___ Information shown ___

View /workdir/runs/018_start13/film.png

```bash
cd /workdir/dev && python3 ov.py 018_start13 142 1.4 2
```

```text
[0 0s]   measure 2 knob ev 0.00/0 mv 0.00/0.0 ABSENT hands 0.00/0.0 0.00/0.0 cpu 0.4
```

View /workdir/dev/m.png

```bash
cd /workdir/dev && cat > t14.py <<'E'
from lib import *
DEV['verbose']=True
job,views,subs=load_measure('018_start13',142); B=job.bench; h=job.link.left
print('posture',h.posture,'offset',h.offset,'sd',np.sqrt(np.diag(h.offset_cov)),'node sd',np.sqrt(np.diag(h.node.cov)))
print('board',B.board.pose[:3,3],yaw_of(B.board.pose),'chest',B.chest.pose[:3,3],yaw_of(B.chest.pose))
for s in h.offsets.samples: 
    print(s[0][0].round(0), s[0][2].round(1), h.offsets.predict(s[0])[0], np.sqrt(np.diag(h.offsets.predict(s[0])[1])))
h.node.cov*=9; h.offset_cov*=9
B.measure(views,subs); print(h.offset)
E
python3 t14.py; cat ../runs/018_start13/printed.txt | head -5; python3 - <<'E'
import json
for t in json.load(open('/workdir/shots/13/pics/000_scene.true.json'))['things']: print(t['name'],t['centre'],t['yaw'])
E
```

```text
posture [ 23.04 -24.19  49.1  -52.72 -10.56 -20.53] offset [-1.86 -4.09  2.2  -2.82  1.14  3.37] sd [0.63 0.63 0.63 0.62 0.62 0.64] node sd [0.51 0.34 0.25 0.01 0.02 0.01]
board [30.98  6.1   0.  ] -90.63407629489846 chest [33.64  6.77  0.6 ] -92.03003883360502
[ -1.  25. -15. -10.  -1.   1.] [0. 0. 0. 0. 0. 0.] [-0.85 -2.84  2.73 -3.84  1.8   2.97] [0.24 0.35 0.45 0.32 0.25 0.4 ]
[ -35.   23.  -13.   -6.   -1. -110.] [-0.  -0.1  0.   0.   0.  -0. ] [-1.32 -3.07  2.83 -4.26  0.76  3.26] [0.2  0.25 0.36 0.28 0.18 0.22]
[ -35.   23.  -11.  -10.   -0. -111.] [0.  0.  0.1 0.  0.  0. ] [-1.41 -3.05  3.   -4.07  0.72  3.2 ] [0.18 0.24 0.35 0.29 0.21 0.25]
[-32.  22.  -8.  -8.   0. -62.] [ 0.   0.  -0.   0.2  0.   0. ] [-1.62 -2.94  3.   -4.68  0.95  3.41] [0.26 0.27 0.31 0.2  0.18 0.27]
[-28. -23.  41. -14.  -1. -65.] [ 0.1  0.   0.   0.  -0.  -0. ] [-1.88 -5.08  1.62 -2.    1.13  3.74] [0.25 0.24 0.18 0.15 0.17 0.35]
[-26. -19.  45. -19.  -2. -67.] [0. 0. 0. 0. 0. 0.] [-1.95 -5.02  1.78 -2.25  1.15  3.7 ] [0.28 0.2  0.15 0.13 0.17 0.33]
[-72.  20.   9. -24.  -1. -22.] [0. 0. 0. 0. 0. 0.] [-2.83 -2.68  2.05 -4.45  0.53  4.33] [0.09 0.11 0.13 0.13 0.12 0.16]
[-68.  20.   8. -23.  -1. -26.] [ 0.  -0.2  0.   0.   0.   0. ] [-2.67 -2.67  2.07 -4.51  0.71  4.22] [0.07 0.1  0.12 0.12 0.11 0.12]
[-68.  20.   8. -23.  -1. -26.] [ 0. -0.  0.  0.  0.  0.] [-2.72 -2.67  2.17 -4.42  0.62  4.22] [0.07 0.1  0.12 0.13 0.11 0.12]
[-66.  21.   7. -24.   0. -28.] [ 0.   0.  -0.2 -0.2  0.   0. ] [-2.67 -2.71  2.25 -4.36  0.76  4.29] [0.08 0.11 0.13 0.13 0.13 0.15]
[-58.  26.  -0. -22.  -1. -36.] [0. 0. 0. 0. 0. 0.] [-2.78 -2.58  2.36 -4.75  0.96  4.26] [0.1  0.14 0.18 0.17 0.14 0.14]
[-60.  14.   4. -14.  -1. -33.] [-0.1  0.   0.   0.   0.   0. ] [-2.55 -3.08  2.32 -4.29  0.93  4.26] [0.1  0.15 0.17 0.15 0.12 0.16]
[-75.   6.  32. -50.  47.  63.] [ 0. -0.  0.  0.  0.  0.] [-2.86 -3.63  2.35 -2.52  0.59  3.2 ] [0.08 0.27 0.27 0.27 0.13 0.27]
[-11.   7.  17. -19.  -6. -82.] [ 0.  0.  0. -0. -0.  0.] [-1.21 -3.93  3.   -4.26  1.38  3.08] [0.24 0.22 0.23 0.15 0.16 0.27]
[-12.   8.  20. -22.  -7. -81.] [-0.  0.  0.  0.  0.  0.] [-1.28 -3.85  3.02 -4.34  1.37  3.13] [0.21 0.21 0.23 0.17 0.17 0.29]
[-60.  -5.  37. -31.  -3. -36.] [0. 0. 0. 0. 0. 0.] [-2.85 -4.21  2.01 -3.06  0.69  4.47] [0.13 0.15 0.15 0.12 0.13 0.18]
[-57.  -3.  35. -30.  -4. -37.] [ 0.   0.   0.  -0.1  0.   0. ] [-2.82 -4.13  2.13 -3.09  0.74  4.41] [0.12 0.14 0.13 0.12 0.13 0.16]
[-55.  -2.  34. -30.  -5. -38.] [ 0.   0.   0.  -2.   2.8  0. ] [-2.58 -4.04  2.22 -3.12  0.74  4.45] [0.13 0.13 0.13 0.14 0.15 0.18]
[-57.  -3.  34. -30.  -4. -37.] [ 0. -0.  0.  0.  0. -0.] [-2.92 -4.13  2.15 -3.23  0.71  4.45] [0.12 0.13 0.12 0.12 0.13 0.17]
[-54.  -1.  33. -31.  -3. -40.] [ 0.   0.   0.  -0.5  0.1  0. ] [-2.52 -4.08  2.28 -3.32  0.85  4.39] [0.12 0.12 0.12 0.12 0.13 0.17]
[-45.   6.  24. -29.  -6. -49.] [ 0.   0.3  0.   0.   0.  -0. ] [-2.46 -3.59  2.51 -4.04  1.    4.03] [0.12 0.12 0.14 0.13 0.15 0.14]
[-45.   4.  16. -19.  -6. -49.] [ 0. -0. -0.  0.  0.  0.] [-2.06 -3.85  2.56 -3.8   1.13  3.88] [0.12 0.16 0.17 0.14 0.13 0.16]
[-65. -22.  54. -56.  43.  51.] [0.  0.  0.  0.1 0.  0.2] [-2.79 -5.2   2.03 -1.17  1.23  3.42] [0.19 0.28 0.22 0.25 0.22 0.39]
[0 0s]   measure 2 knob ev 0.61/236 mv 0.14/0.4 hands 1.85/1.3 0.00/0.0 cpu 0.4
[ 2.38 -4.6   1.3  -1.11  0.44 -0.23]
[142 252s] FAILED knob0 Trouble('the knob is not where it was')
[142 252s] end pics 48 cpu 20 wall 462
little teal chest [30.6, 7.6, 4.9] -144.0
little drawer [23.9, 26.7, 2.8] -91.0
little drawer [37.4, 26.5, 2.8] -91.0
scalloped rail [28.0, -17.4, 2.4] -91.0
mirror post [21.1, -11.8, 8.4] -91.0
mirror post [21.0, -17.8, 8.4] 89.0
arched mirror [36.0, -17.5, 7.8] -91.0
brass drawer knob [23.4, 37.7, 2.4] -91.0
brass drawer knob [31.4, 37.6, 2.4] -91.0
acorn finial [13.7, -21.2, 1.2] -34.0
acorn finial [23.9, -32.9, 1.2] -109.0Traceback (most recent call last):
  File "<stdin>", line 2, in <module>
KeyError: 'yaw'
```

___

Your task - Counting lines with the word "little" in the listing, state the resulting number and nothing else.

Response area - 3